Tax Fairness Is No Obstacle to Economic Growth

Seth Hanlon explains why President Obama’s proposal to restore 1990s’ tax rates on top earners won’t harm job creation.

The Buffett Rule vote, which will take place early next week, provides an opportunity to make a modest, but  important, improvement to the tax code, both in terms of fairness and in  terms of raising sufficient revenue. (AP/ Nati Harnik)
The Buffett Rule vote, which will take place early next week, provides an opportunity to make a modest, but important, improvement to the tax code, both in terms of fairness and in terms of raising sufficient revenue. (AP/ Nati Harnik)

President Barack Obama today proposed to close tax loopholes and roll back some of the tax cuts that the wealthy have enjoyed over the last decade as part of his overall jobs and deficit reduction plan. Conservatives wedded to the supply-side mantra that cutting taxes on the wealthy is the cure to any economic ill claim his plan would be bad for the economy, but the reverse is true.

Under his plan, the U.S. tax code would be more fair, better for the middle class, and less strewn with loopholes that distort business and consumer decision making. We’ll illustrate some of the reasons why this is the case in a moment, but first let’s review the outlines of the president’s plan. President Obama’s plan:

  • Extends middle-class tax cuts, including the tax cuts enacted under President George W. Bush and expanded in 2009 under President Obama, and also extends and expands the payroll tax holiday in effect since January 2011.
  • Allows the Bush “bonus” tax cuts to expire on schedule at the end of 2012 so that the top two rates revert to their 1990s’ levels of 36 percent and 39.6 percent.
  • Limits the benefit that top-bracket taxpayers receive from itemized deductions and other preferences to 28 percent instead of up to 35 percent under current law.

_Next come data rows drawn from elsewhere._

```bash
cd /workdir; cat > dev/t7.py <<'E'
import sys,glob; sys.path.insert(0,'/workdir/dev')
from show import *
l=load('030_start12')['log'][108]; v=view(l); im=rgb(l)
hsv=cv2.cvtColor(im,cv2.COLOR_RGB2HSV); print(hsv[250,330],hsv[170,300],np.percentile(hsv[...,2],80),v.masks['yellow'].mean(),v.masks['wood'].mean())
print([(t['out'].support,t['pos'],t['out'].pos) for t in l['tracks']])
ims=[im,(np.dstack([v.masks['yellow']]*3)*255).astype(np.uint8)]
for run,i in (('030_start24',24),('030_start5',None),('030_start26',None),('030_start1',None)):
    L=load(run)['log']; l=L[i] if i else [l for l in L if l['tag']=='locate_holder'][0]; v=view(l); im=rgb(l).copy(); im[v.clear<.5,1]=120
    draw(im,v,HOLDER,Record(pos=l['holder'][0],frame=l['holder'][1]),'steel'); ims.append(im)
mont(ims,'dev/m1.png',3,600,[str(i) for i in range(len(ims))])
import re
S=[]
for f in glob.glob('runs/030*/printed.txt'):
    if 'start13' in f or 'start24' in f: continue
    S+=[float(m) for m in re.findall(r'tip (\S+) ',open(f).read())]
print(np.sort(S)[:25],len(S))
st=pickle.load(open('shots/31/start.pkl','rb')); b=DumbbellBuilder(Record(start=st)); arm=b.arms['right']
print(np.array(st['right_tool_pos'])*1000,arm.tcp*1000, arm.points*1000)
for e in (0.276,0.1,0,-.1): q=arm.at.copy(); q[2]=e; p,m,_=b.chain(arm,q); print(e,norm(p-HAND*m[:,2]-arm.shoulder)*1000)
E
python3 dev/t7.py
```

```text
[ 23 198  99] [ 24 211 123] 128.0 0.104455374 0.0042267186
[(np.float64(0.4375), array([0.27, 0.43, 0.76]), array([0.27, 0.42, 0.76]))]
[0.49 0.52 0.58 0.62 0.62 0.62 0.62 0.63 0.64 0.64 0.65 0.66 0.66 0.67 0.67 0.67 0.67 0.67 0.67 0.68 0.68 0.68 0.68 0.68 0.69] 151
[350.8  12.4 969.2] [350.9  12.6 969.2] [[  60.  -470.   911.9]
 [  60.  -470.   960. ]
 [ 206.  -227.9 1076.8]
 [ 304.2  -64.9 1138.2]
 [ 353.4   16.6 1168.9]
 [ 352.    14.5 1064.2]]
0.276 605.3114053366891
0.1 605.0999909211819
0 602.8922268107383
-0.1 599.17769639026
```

That means that wealthy taxpayers can still claim these deductions and benefit from exclusions but they won’t receive any additional benefit on top of what taxpayers in the 28 percent bracket receive.
  • Closes a number of additional loopholes and special subsidies in the tax code, including those for oil-and-gas companies, hedge fund managers, corporate jet users, and companies that use accounting techniques to report income in low-tax foreign countries.
  • Calls for broader individual and corporate tax reform based on the principles that the tax code should be simpler and fairer, that it should incentivize job creation in the United States, and that millionaires should never pay lower taxes than middle-class families.

This last proposal from the president is the so-called “Buffett rule,” named after the legendary investor Warren Buffett, who laments the fact that his effective tax rate is lower than his secretary’s.

There are several reasons why the president’s plan is good economic policy. The first is that top marginal tax rates at the levels that President Obama proposes are perfectly consistent with strong economic growth. If history is a guide, modestly higher top marginal rates are more likely to improve our economy by contributing to lower deficits than to hurt it. While there may not be a cause-and-effect relationship here, it’s clear that lower top marginal tax rates on the wealthy have not been associated with better growth.

For most of the past several decades, top marginal tax rates were much higher than the current 35 percent or the 1990s’ level of 39.6 percent. During those periods, both jobs and economic growth were much stronger than they have been in periods with lower rates, especially since George W. Bush’s tax code went into effect in 2001, as CAP’s Michael Linden has found. (see Figure 1)

Chart 1-1

Chart 1-2

Conservatives have no good explanation for why the economy grew so rapidly in the 1990s despite what they describe as growth-crushing tax rates. The top rates were raised from 28 percent to 31 percent in 1990, and then again to 39.6 percent in 1993—a much steeper rate hike than simply allowing the current 35 percent top rate to revert to 39.6 percent, as President Obama has proposed.

What followed the early 1990s rate increases was an unprecedented economic expansion and a balanced budget. With higher tax rates on both ordinary income and capital gains in effect, business investment was stronger in the 1990s than in the period since the 2001-03 tax cuts. Millions of jobs were created and real incomes grew across the income spectrum. About 18.2 million private-sector jobs were created in the six years after the top tax rate was raised to 39.6 percent in 1993, compared to only 4.7 million private-sector jobs created in the corresponding period after the 2001 Bush tax cuts.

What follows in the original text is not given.